When we decided to can the Customer’s Bill of Rights (I guess you could say it got killed in committee), we wanted to avoid creating zombie values, in part because we already
had a list of stated values, our
watchwords:
Unlike traditional “corporate value statements” that are too easily forgotten or ignored, our watchwords are meant to be easy to grok so that we can truly put them into practice.
While I had always thought of our watchwords as guiding us internally in a loose way, I started to wonder if they could be “operationalized” in a more concrete fashion. What if, instead of a Bill of Rights, we just used our watchwords? I turned my thinking specifically to the customer support team, which I was leading at the time. Could the work of customer support be boiled down to empathy, clarity, and bionics in a way that moved from words to action?
While the work seems obvious in hindsight, this was uncharted territory at the time. We didn’t have a system for quality assurance (QA) within support, so we had to invent it on our own. And no other team at FullStory was (consciously) operationalizing the watchwords. We had to chart our own path.

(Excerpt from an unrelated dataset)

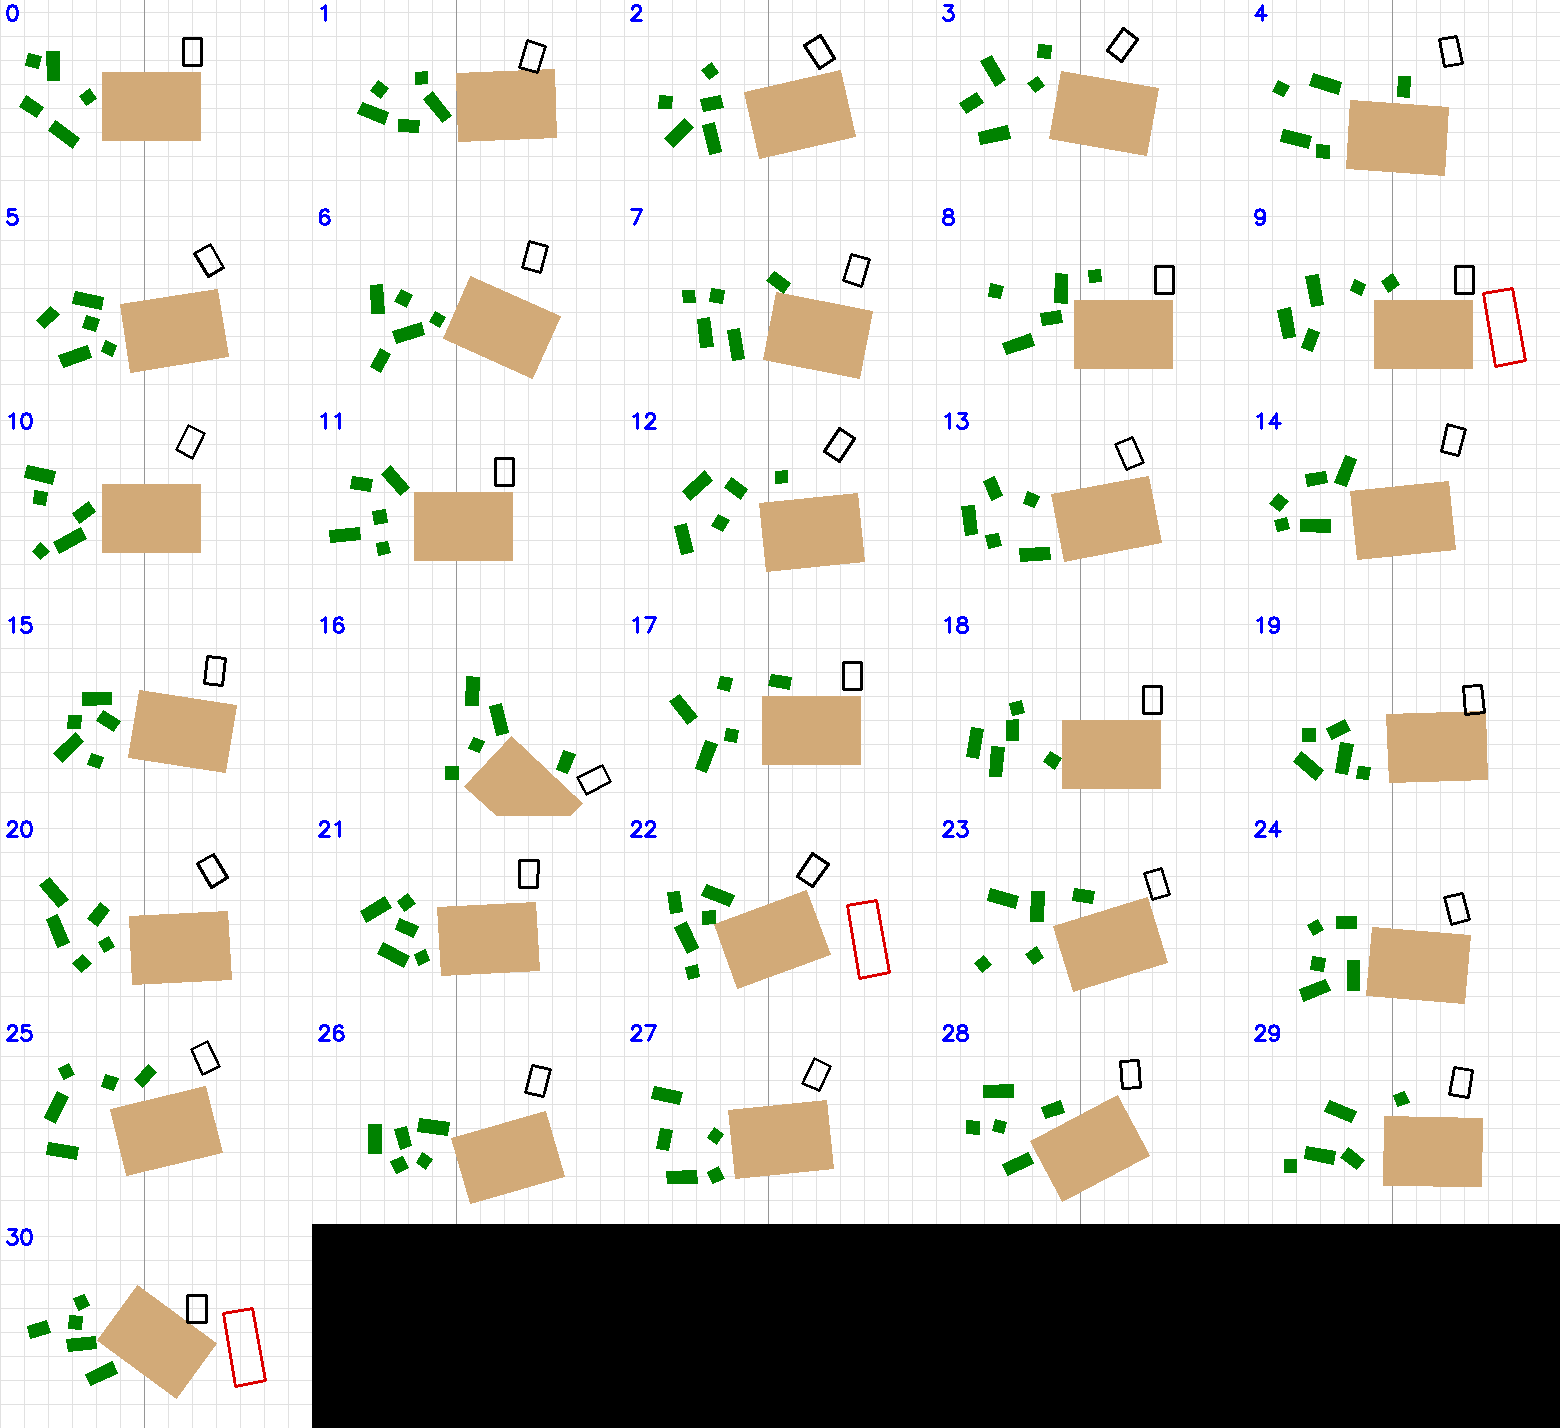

What we came up with was a series of questions, particular to support, that we would ask to see if we were being true to our watchwords.
- Empathy: Are we truly listening to the customer?
- Clarity: Does our response exude confidence and competence?
- Bionics: Are we reporting bugs so that the product better supports customers in the future?
We didn’t just put the questions in a document and walk away, returning to them only in reaction to a bad customer email. We baked them into a repeatable process using
MaestroQA. This forced us to return to our watchwords week over week and ask if we were being true to empathy, clarity, and bionics.
If you’ll forgive me running a bit long here, the success of this endeavor wasn’t due to a manager reviewing tickets every week (though that was part of it). The real reason this worked was because of peer review. If I noticed that a team member was falling a bit short with one of the watchwords, I’d ask them if they were caught up on peer review. Most of the time, the answer was no. So as a remedy, I would suggest they get caught up. The work of grading a peer’s work in reference to the watchwords forces you to stop and think. The stopping and thinking is what internalizes the values, far more than reviewing notes from a manager.